楚天语正脱下翡翠戒指,将项链和戒指一股脑用条丝巾裹一裹,塞到床头的珠宝盒里。

“我穿戴什么你都说好看,毫无原则,可见你对女人的珠宝衣服,是一窍不通的。”

张弛拉着她的手,看进她的眼里:“不,因为你是世上最美的女人,锦衣华服,珍珠钻石,都不过是来衬托你的美丽。”

楚天语要抽回手,嘴里娇嗔:“你几时学得油嘴滑舌!”

张弛握得很紧,她使劲,他不肯松开。他的呼吸喷在她脸上,带着酒味儿,她喘不过气来。

“Lucas!你弄疼我了!你想干什么!”

张弛猛地一拉,楚天语跌入他怀里。

“我想干什么?我想X你!”他大吼。他用了最脏的字眼,他会说许多种语言,但只有中文的这个字,最响亮,最直白,一刀致命!

他一边重复着“我想X你!我想X你!”一边去寻找她的嘴唇。

楚天语睁大眼睛,做梦也想象不到,一向如小丑般在她身边逗她开怀的张弛,会用这个字来侮辱她。这赤裸裸的脏话像一记闷棍打在她头上,她懵了,可她就像守卫贞洁一样,拼命躲闪,不让他吻她。

她只跟一个男人接过吻,今生今世,也只想着那一个人。

男女的力量是悬殊的,何况是一个原本就纤弱的女子和一个强壮如牛的大汉。楚天语终于还是被张弛吻个昏天暗地,她的手指甲抠进他肩膀,她咬他的舌头,一丝鲜血渗出,又混着潮湿的热吻翻搅,在彼此嘴里尝到血液的腥甜味儿。

张弛缓缓地,缓缓地冷静下来,他躺下,将气若游丝的楚天语抱在怀里,像抱着破碎的洋娃娃,他胡乱吻着她纠缠的长发,她脸上一片潮湿,都是泪和汗。

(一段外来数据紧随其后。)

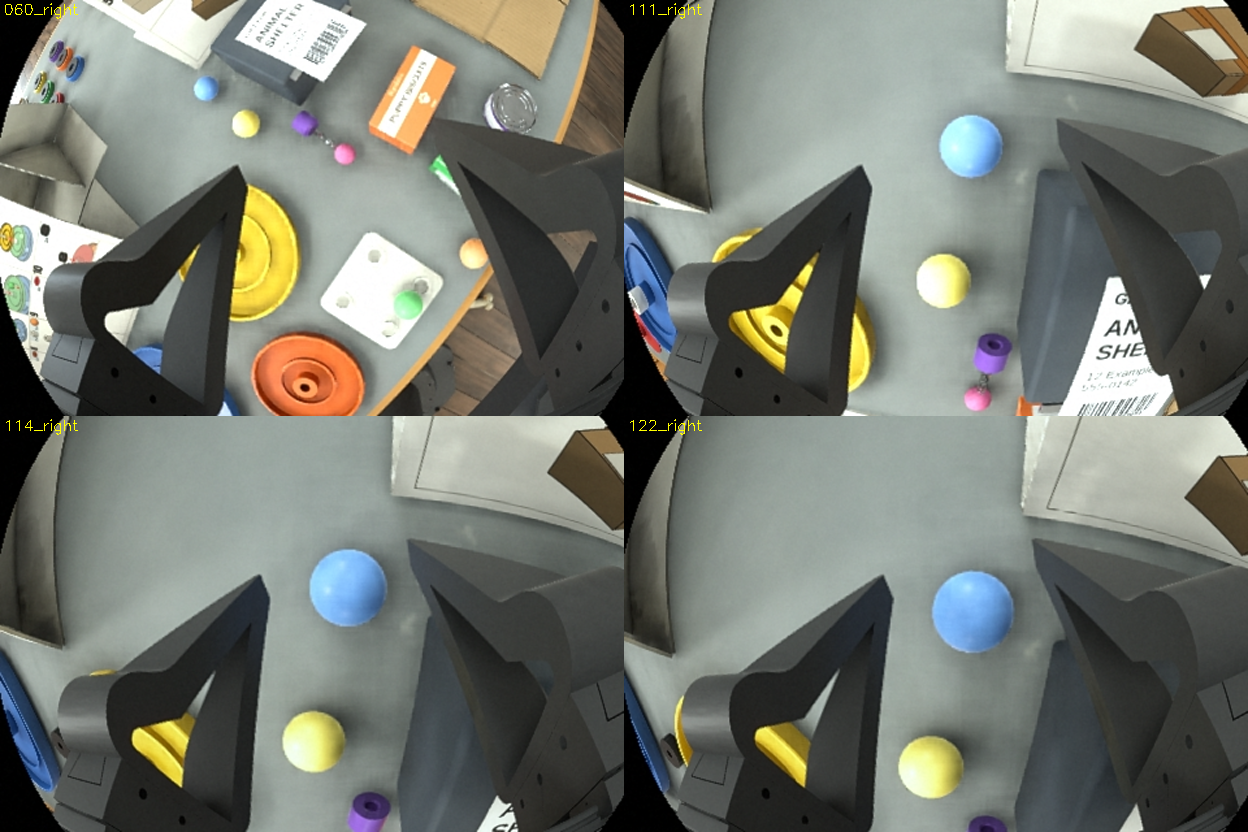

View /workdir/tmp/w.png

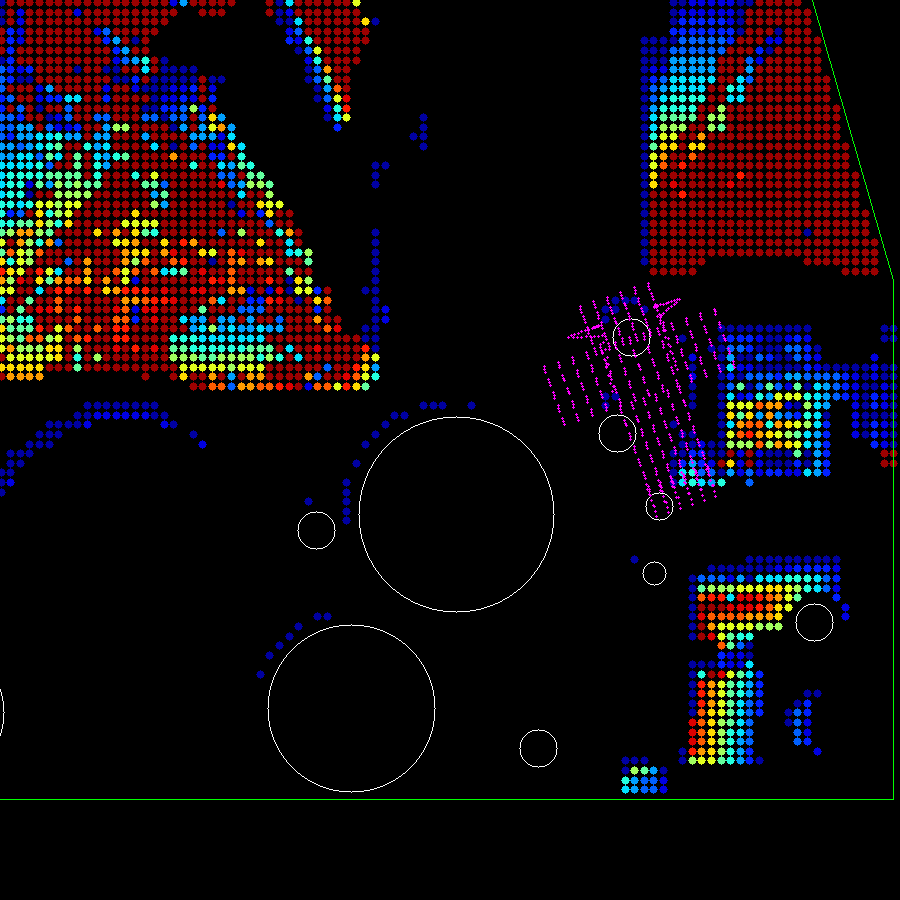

“天语,你不知道我有多爱你,多少年了!你知道多少年了吗?从我在学校第一眼看见你,我就像中了毒,只有你才是唯一解药。每天看不到你,我就跟丢了魂似的。当我们还在一起的时候,我从未对你表白过,我总觉得,日子还长呀,我要找个最好的时机。可是,那时机,就在我等待的时刻,无情地溜走了。”

楚天语沉默,她抬手,遮住眼睛,也遮住喷涌的泪水。

“我有时,很恶毒地庆幸Ian死掉了,那仿佛意味着我拥有第二次机会。可是,你太残忍了,你只是把我推得更远,你根本没给我只言片语,你不需要我。我无法在你痛失所爱的时刻强迫你接受我的爱意,我不是个乘人之危的卑鄙小人……”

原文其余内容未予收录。